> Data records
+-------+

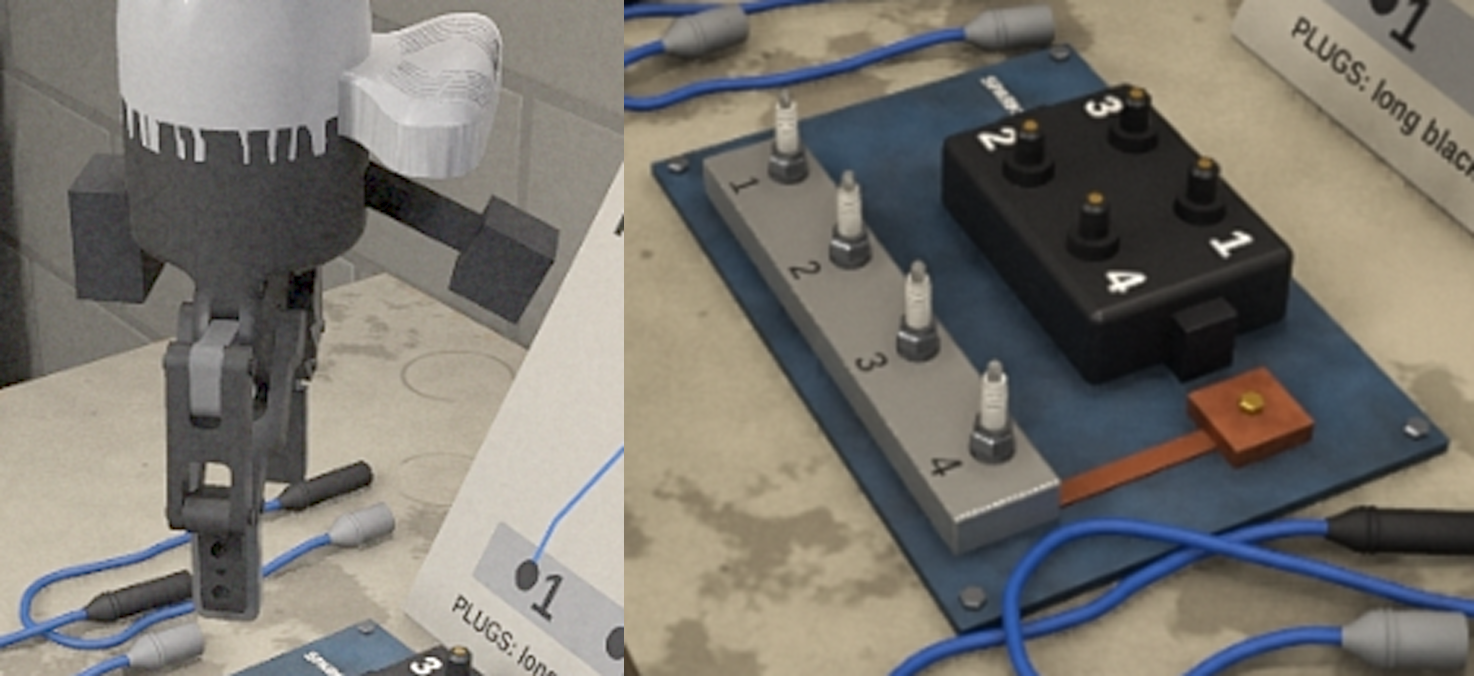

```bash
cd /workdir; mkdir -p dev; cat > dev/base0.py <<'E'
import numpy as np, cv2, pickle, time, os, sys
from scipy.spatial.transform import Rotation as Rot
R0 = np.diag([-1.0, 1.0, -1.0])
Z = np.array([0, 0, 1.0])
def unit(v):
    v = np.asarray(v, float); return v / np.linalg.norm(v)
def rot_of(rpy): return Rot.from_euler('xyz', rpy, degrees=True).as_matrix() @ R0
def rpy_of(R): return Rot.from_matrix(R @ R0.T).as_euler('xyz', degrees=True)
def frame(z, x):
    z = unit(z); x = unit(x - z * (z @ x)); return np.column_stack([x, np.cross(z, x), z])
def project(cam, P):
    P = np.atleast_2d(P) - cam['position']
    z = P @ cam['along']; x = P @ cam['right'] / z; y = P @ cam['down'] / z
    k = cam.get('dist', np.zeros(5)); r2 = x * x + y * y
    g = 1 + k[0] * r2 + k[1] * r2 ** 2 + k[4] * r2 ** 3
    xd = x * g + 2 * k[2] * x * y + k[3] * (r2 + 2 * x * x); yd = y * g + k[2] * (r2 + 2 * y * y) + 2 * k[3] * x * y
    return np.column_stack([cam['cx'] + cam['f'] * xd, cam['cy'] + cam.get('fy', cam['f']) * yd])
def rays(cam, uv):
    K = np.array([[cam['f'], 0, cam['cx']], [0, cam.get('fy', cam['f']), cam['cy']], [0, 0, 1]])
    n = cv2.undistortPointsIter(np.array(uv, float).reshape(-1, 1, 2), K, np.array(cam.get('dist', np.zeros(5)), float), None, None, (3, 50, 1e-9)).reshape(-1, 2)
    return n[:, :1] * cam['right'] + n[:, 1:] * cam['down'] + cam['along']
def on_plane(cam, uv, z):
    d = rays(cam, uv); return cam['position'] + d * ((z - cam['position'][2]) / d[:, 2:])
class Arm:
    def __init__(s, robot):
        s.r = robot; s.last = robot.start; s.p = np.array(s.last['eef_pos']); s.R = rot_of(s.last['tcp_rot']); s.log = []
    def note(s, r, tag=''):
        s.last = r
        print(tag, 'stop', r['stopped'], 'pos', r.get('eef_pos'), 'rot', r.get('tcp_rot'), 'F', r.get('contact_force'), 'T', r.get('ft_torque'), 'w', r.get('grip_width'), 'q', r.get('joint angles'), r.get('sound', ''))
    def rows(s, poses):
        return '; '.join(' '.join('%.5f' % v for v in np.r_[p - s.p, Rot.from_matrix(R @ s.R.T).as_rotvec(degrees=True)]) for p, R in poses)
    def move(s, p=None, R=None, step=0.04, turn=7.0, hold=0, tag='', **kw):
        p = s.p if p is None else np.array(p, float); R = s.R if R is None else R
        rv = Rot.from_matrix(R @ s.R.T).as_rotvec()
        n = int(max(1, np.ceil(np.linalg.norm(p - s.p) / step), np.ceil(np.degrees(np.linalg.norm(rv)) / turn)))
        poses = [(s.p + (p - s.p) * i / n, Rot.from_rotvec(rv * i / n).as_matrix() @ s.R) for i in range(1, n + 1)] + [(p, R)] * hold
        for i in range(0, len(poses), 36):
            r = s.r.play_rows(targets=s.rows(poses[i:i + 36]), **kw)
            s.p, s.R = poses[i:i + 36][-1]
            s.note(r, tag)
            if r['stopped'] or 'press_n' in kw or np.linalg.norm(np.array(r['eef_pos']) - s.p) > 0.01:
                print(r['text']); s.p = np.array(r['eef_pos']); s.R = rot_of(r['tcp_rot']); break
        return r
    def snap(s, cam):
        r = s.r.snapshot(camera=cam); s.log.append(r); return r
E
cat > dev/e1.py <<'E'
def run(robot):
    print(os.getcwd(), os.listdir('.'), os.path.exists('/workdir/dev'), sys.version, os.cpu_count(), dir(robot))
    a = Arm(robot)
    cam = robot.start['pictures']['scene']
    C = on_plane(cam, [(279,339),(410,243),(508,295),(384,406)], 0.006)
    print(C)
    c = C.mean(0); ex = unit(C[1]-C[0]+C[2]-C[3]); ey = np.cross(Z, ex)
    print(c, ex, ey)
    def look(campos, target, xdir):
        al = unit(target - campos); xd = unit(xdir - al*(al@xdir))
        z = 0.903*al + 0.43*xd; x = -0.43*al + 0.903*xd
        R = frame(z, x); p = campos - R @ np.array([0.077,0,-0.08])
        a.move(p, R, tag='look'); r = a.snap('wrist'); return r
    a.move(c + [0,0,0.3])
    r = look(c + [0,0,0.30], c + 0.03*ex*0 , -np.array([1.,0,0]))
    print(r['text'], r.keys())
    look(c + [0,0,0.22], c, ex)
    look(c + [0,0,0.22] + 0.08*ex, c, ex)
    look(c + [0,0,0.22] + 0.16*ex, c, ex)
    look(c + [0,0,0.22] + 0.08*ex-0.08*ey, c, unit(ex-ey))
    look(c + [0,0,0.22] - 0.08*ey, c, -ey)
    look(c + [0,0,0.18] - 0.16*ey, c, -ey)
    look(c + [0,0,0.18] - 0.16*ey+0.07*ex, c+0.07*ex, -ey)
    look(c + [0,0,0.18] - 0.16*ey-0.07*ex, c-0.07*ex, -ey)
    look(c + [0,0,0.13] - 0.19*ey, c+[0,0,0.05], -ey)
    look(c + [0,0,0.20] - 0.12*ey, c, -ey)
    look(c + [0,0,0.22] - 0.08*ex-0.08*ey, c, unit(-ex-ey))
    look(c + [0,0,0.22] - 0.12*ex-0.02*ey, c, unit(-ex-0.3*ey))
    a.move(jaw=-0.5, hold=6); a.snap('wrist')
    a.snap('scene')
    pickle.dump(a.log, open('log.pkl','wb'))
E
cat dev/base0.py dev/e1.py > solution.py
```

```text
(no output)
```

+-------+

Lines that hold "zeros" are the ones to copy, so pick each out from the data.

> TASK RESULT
    k = cam.get('dist', np.zeros(5)); r2 = x * x + y * y
    n = cv2.undistortPointsIter(np.array(uv, float).reshape(-1, 1, 2), K, np.array(cam.get('dist', np.zeros(5)), float), None, None, (3, 50, 1e-9)).reshape(-1, 2)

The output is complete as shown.